CAPITULO 33

(Pov Kevin)

Cuando la comida finalizó. Todos se dispersaron.

Atenea fue con V a curarle la brecha que le habían hecho con el macetero.

Xinia y Hakon se fueron al cementerio a celebrar algo... tétrico, todo muy tétrico.

Lucía se fue con el surfista al hotel donde se hospedaban, y mi madre junto a mi padre con Anny y Hannival al parque. Según ellos "las crías quería jugar".

En cuanto a mí, cogí del brazo a Mell y la llevé casi a rastras hacia el pasillo de las puertas negras, no me había gustado nada que Darío se le acercase de esa manera.

Ella no dijo nada, sabía a lo que íbamos. Abrí una de las salas y vi que era la de Hannival no, aquí no entraría.

Fui a la siguiente y era la de V, abrí la otra puerta y esa estaba esterilizada y sin estrenar. Esta era para las visitas.

Entré con ella y até sus manos al poste que había en la pared.

Ella empezó a llorar.

-Es pronto para llorar- dije con la voz ligeramente ronca-.

Fui a la pared y quité uno de los látigos trenzados que colgaba allí.

Desgarré literalmente su vestido y quité su ropa interior dejándola desnuda.

El siguiente paso era fácil, y jodidamente excitante. Ella era mía y podía hacer con ella todo lo que a mí me diese la gana.

Como esto por ejemplo.

Hice que la punta trenzada del látigo diese en la piel de su trasero una vez otro, y otra más.

Ella no dejaba de llorar y gritar por el dolor.

Cuando la mano se me cansó y perdí la cuenta de los latigazos que se llevó quité mis pantalones y mi bóxer, me la cogí y la metí tomándola desde atrás.

Ella gritó pero no le salió la voz.

Sus manos estaban rojas al igual que su trasero por la fricción del látigo de cuero negro.

Ese rojo brillante en su piel quedaba muy bien.

Y volví a meterme en ella buscando mi liberación, ella se corrió empapándome por completo y seguí metiéndome en ella hasta que me corrí abundantemente en su interior.

Esto no ha acabado... no ha acabado...

(Pov Vladimir)

Esto de estar con niños nunca se me había dado bien, y Darío estaba igual que yo.

-¿Y ahora que le pasa?- cogí a la pequeña Evangeline en brazos y ella me miró exigiendo algo...-.

-No se... HAVERS- gritó Darío-.

El mayordomo no tardó en venir, con ese uniforme negro con pajarita del mismo color y camisa blanca.

-Me ha llamado señor-.

-Si... ¿qué le pasa a la niña?-.

El mayordomo la tomó en brazos y la niña se calló.

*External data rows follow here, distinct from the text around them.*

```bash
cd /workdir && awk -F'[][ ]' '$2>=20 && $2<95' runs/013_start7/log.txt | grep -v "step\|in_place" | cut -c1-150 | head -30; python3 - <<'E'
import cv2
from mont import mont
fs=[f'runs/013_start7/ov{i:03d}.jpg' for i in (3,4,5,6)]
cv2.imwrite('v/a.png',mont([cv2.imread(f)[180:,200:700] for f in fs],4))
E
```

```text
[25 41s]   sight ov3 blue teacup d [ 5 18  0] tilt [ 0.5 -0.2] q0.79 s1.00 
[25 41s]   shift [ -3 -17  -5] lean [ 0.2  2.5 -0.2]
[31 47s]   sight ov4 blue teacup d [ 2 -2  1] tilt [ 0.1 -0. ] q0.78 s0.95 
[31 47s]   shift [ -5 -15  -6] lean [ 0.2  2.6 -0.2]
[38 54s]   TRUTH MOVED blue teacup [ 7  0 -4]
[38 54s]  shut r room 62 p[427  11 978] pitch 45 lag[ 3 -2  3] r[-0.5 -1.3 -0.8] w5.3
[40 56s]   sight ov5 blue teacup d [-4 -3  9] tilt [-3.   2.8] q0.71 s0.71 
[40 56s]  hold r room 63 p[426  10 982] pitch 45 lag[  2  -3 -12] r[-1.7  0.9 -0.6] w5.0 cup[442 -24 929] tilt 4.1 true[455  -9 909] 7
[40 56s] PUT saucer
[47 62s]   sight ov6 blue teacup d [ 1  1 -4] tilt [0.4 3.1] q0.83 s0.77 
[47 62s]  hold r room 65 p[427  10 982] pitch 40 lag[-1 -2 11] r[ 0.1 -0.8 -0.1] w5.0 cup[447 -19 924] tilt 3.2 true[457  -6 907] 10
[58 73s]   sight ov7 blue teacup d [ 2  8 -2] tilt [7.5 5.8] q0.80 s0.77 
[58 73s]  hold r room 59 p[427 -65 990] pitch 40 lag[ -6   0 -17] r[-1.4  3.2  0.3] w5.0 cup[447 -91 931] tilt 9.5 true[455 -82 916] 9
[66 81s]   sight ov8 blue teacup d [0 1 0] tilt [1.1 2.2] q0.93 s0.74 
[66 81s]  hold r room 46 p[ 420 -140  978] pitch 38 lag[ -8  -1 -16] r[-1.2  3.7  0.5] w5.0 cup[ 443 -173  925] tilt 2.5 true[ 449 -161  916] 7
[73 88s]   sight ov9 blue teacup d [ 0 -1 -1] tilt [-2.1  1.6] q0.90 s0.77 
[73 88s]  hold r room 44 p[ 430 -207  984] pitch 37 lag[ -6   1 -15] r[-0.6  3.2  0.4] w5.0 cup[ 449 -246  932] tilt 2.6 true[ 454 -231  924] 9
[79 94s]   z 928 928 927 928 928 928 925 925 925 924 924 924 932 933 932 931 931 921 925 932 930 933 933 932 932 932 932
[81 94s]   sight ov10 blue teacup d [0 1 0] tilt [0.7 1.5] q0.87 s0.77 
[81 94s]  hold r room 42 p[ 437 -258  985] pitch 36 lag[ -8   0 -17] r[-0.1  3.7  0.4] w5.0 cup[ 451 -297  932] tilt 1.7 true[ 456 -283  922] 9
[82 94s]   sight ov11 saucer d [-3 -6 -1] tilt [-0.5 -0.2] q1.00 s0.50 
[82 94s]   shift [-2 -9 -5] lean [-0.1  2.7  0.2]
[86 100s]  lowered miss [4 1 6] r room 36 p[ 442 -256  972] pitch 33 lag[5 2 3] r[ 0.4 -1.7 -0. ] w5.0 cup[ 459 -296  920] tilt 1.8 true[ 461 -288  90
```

Por primera vez vi sonreír a Havers que jugó con la niña un poco.

-Ella está bien, solo echa de menos a su padre y a su madre-.

-¿Por cierto donde están?- se me ocurrió preguntar-.

La cara de Darío se endureció.

-Los he visto ir al pasillo de las puertas negras-.

Mierda... no sabía que Kevin era sado... pero tampoco era una sorpresa.

Hannival vino cogido de la mano de Anny y esta tenía un algodón de azúcar en su otra mano, Troy tenía en brazos a Aitana que parecía haber llorado.

-¿Que le ha pasado a mi sobrina?-.

-Se ha caído del columpio, le dije que tenía que tener más cuidado-.

Ella parecía avergonzada y se tapo la cara con las solapas del traje de Troy.

-Señor ahora mismo traigo algodones- dijo Havers y dejó la niña en brazos de Anny

Ella sonrió y le dio el algodón de azúcar a hannival

Anny se sentó y abrazó a la pequeña niña que la miraba expectante.

-¿Donde está Kevin?-.

-Ocupado- dijo Darío- ¿Dónde está mi padrino?-.

-V está en su despacho... al parecer hay problemas en el negocio- explicó Hannival.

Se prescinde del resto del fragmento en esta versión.